Submission 134
Seasonal Forecasting of Photovoltaic Energy Generation in Germany Using Ensemble Climate Predictions
01 GIW26-134
Presented by: Alina Happ
The increasing integration of renewable energy sources requires reliable forecasts across multiple time horizons to ensure the security of supply, reliability and system efficiency. While short-term or day-ahead forecasting approaches and climate projections on decadal timescales are well established fields of research, seasonal forecasting remains a less explored research field with limited and strongly regime-dependent predictive skill.
This paper presents an approach for forecasting photovoltaic (PV) power generation in Germany with a lead time of up to six months. The methodology is based on seasonal ensemble climate forecasts provided by the German Meteorological Service (DWD) for key meteorological variables, including global radiation, temperature, and wind speed.

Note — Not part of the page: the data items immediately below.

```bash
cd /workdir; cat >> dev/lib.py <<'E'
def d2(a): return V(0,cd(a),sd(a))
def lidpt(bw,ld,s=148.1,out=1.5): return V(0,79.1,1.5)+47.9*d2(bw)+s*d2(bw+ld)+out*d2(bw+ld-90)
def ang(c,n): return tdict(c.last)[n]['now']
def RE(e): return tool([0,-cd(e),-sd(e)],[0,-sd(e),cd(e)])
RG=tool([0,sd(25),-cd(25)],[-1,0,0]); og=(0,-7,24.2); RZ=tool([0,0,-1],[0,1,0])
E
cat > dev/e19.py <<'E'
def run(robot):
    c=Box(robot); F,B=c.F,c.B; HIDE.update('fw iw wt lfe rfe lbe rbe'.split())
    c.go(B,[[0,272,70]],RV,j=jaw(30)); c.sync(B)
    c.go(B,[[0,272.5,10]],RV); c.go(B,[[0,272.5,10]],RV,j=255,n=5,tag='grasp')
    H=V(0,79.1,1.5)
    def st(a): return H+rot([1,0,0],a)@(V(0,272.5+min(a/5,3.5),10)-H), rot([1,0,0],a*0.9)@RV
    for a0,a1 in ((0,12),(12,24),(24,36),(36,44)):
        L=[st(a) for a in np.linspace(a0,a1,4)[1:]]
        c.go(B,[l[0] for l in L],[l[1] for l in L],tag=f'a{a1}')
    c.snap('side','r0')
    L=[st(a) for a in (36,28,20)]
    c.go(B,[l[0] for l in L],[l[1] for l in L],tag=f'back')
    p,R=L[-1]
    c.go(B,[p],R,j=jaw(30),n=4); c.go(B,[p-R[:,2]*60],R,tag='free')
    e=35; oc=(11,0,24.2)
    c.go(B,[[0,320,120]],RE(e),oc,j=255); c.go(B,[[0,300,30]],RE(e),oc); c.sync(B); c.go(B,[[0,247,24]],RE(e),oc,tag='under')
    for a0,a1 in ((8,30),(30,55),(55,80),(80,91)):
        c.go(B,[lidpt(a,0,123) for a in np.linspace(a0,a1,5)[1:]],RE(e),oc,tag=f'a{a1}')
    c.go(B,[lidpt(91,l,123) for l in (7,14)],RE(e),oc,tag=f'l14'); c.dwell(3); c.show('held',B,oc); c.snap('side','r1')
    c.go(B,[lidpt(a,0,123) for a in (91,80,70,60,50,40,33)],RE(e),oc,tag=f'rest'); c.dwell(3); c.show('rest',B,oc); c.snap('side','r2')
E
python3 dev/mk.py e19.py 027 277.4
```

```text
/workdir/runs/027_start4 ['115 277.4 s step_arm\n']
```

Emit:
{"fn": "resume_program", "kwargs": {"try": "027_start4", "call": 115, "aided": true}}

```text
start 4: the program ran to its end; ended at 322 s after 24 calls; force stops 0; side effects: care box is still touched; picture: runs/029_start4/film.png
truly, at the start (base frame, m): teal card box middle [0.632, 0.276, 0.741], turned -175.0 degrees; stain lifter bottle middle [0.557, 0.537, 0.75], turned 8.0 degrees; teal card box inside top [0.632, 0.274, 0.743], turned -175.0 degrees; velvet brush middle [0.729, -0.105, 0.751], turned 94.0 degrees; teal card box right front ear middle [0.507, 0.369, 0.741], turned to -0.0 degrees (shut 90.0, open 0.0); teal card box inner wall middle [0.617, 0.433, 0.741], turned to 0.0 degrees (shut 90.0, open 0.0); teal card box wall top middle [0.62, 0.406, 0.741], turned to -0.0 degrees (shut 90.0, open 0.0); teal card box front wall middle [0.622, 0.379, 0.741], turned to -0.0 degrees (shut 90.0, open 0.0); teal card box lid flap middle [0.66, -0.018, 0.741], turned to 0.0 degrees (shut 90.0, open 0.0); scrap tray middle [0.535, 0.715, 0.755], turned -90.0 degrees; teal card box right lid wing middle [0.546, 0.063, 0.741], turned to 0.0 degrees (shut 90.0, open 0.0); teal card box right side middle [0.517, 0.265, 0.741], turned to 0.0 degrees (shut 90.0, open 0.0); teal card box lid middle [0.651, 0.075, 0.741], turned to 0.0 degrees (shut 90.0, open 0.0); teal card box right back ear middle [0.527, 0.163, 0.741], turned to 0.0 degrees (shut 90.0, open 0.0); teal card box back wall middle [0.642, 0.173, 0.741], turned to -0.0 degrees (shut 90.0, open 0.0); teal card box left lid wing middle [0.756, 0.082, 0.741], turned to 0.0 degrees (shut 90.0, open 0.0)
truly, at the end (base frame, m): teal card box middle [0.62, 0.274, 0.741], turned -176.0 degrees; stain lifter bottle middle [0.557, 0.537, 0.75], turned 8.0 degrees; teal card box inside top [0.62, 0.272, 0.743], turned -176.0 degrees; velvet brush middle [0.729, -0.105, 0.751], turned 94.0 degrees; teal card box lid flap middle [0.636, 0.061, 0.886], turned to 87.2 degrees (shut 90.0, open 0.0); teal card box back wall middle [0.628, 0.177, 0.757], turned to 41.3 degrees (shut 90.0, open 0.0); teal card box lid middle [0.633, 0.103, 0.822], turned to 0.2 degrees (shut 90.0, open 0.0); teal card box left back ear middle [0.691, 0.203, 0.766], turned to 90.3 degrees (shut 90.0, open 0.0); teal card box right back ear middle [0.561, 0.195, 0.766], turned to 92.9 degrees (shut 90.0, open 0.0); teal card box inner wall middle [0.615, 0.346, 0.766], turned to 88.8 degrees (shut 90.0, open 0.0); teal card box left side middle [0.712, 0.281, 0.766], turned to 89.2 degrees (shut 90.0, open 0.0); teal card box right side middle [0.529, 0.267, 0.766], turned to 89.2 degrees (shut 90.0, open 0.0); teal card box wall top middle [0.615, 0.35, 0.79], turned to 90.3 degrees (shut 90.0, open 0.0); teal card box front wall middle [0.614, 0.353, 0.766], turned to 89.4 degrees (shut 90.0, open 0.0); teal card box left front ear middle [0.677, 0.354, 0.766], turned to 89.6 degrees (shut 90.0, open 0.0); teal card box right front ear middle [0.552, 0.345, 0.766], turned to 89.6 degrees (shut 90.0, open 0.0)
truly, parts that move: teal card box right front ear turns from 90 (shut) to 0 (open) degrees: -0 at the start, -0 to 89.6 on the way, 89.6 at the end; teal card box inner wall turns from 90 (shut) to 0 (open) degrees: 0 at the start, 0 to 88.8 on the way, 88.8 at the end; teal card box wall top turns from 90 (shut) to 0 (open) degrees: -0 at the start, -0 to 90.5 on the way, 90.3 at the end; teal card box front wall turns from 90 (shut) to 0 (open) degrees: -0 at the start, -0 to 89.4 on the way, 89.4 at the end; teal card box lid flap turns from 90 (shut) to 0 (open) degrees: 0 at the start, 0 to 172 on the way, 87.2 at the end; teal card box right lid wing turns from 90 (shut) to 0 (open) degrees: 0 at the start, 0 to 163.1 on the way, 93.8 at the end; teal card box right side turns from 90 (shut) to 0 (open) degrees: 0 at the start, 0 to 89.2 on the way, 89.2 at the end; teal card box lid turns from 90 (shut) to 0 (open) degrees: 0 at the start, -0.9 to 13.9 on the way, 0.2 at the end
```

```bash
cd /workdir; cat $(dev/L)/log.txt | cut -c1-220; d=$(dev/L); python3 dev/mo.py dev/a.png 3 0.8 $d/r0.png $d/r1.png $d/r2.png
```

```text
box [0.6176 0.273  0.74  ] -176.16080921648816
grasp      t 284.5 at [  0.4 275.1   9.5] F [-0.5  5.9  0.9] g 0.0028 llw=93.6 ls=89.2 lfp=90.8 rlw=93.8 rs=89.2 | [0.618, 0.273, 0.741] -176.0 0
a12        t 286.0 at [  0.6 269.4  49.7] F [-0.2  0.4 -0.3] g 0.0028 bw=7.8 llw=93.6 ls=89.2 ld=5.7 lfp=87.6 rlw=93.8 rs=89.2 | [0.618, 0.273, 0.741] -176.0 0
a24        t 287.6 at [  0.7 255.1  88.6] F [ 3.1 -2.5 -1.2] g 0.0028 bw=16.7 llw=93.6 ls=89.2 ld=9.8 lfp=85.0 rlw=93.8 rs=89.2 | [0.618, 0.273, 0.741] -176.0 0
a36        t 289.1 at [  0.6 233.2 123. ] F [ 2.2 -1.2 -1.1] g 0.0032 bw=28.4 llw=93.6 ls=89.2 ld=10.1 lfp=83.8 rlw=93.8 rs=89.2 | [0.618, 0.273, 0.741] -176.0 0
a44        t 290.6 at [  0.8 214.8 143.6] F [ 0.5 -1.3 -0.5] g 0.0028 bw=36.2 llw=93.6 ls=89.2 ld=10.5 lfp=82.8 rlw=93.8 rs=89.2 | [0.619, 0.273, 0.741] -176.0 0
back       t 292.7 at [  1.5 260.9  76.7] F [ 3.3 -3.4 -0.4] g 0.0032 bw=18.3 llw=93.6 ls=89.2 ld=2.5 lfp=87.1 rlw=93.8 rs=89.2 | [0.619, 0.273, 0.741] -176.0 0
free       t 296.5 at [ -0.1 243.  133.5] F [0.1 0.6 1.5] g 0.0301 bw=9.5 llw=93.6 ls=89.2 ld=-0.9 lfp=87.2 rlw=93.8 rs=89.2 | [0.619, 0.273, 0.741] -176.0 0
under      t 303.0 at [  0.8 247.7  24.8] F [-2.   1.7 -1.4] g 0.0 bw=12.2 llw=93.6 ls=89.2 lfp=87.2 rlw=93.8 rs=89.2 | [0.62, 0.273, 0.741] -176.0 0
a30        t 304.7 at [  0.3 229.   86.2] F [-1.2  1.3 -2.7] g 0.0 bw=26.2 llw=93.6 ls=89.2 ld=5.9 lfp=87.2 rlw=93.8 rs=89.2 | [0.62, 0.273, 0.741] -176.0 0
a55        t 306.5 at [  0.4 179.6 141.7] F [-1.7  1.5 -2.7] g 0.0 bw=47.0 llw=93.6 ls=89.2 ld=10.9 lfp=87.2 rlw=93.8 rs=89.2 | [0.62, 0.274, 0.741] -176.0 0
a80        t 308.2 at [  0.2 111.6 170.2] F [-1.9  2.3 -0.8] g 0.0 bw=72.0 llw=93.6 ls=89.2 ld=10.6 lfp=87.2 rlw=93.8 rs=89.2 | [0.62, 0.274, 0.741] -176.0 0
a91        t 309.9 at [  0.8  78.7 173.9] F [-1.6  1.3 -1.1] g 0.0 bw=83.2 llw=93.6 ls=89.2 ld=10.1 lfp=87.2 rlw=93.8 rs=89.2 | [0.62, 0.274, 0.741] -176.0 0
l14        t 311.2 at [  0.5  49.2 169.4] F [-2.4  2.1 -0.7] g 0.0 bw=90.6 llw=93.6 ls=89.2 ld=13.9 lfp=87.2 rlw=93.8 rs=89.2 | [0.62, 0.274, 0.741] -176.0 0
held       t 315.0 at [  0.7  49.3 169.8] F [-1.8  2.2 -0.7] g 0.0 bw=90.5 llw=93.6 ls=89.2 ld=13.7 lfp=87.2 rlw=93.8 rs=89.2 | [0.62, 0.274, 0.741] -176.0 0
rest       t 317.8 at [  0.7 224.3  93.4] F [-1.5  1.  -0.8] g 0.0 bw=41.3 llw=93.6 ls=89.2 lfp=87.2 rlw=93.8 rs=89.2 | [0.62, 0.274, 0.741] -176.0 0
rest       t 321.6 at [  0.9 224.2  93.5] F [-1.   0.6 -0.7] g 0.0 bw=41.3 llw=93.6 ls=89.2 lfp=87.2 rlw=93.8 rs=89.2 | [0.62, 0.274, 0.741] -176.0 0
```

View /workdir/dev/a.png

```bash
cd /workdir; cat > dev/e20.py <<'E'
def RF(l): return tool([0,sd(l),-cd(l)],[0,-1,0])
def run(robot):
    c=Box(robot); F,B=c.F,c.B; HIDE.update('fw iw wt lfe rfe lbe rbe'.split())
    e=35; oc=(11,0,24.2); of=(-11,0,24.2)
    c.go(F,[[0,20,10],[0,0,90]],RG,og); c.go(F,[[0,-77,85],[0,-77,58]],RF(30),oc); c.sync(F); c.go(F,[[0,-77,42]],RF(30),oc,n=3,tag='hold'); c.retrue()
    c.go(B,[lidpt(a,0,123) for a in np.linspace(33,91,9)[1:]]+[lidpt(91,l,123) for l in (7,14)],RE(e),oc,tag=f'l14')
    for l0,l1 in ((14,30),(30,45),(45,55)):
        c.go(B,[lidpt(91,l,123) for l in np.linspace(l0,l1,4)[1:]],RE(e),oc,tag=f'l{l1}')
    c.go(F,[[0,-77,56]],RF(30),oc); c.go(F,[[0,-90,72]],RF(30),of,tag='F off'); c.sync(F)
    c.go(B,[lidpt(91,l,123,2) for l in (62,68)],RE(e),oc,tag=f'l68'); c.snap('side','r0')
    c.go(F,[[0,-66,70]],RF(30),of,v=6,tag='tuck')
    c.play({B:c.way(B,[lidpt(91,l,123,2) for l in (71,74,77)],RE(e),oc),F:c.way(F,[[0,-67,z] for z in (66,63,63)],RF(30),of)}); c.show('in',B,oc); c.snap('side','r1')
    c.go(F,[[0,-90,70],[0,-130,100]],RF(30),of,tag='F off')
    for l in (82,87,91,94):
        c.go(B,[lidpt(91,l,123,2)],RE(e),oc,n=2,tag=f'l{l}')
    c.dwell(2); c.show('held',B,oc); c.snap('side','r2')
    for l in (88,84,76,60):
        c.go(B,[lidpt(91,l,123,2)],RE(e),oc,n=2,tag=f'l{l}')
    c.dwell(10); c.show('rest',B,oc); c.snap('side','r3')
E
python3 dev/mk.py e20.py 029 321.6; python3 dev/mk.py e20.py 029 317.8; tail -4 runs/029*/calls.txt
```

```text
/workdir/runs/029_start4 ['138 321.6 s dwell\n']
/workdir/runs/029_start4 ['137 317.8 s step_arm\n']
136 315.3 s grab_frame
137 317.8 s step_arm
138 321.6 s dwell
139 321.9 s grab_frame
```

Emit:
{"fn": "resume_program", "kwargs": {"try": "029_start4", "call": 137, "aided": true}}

Based on these climate variables, models are developed to derive PV generation forecasts that provide both deterministic and probabilistic information. A particular focus is placed on the use of ensemble methods for uncertainty quantification, as well as on identifying suitable spatial and temporal aggregation levels. Forecast performance is assessed against climatological baselines using established verification metrics and validated against observed PV generation data at both plant level and aggregated transmission system operator level.
Preliminary results indicate forecast skill in extended winter and summer periods, while reduced predictive performance is observed during transitional seasons. For those same seasons, previous results on wind power forecasting within the same research project already prove to have substantial forecast skill.
The aim of this work is to systematically investigate the potential of seasonal climate forecasts for PV generation planning in Germany, thereby contributing to the integration of renewable energy sources into current and future energy systems.